Prima di tutto, che cos’è la dignità umana? Una buona definizione la possiamo trovare in Kant:
“tutto ha un prezzo o una dignità: tutto ciò al cui posto è possibile mettere qualcosa di equivalente ha un prezzo; tutto ciò [che si eleva al di sopra di ogni prezzo e] che [quindi] non può essere sostituito perché non ha eguali, ha una dignità” e ancora “tratta te stesso e gli altri sempre [anche] come un fine e mai [solo] come un mezzo”.
Sembra chiaro dunque che l’essenza della dignità dell’uomo risieda in come esso viene considerato da sé stesso e dagli altri, suoi simili.
Nel corso della storia il concetto di dignità umana ha subito un lungo quanto fondamentale percorso di evoluzione: ci abbiamo messo secoli a capire che gli esseri umani sono tutti cittadini del mondo e non solo appartenenti a questo o a quel Paese, e sono serviti infiniti scontri diplomatici e bellici per comprendere che “tutti gli uomini sono pari in dignità e diritti” come recita la Dichiarazione universale dei diritti umani del 1948. Eventi storici epocali hanno segnato i passi di questa evoluzione; due su tutti la Rivoluzione francese di fine Settecento e la seconda guerra mondiale, dalla quale fu chiaro a tutti che la causa scatenante degli orrori dell’Olocausto fosse stata la mancata considerazione dei diritti e della dignità delle persone.

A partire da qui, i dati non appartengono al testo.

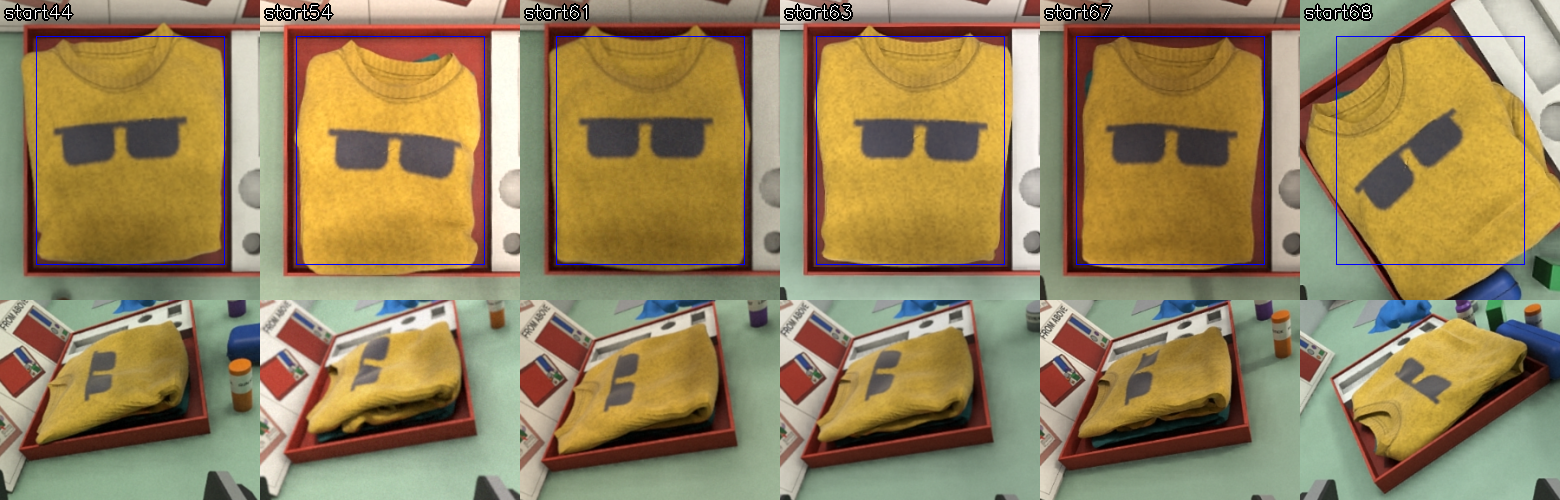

Ora la domanda che mi faccio è questa: può essere che quello che stiamo vivendo in questi giorni segni un ulteriore progresso della dignità umana ossia della considerazione che ognuno ha dell’altro?
Ci troviamo oggi in una situazione nuova, mai provata prima. Certo, nella storia ci sono state altre epidemie, ben più feroci di questa, ma mai come in questo momento si è avuta la percezione di essere in guerra; non in una guerra fra nazioni, in cui il nazionalismo la fa da padrone e in cui protagonista è il contrasto viscerale fra i popoli, ma in una lotta collettiva che vede l’umanità unita fronteggiare il nemico comune, un nemico che non si combatte con le armi ma, ironicamente, seguendo le regole e avendo rispetto per gli altri.
Kant afferma che l’uomo si trova nel cosiddetto “regno dei fini”, in cui è intrinsecamente unito agli altri dall’imperativo categorico “agisci solo secondo quella massima che tu puoi volere che divenga [al tempo stesso] una legge universale”. Oggi più che mai è così. Per comprendere meglio cosa intenda Kant con “regno dei fini”, pensate alla forma di una mano: essa (il regno) è composta dalle dita (i fini, gli uomini, noi) unite dal palmo (l’imperativo categorico). Kant proseguirà poi dicendo che ognuno deve rispettare questa legge per potersi dire membro del regno dei fini (allo stesso modo, ogni dito deve essere attaccato al palmo della mano per potersi dire una sua parte). La situazione che stiamo vivendo ora fa risaltare ancora di più la veridicità del suo pensiero.
In conclusione, è ancora troppo presto per rispondere alla domanda iniziale, e bisognerà attendere che tutto finisca per vedere se e quanto abbiamo appreso da questa esperienza. Ad ogni modo, la storia ci insegna che l’uomo ha bisogno di ustionarsi per imparare (quando lo fa) che il fuoco scotta. A confronto di altre volte questa è solo una lieve scottatura, speriamo che, finalmente, basti.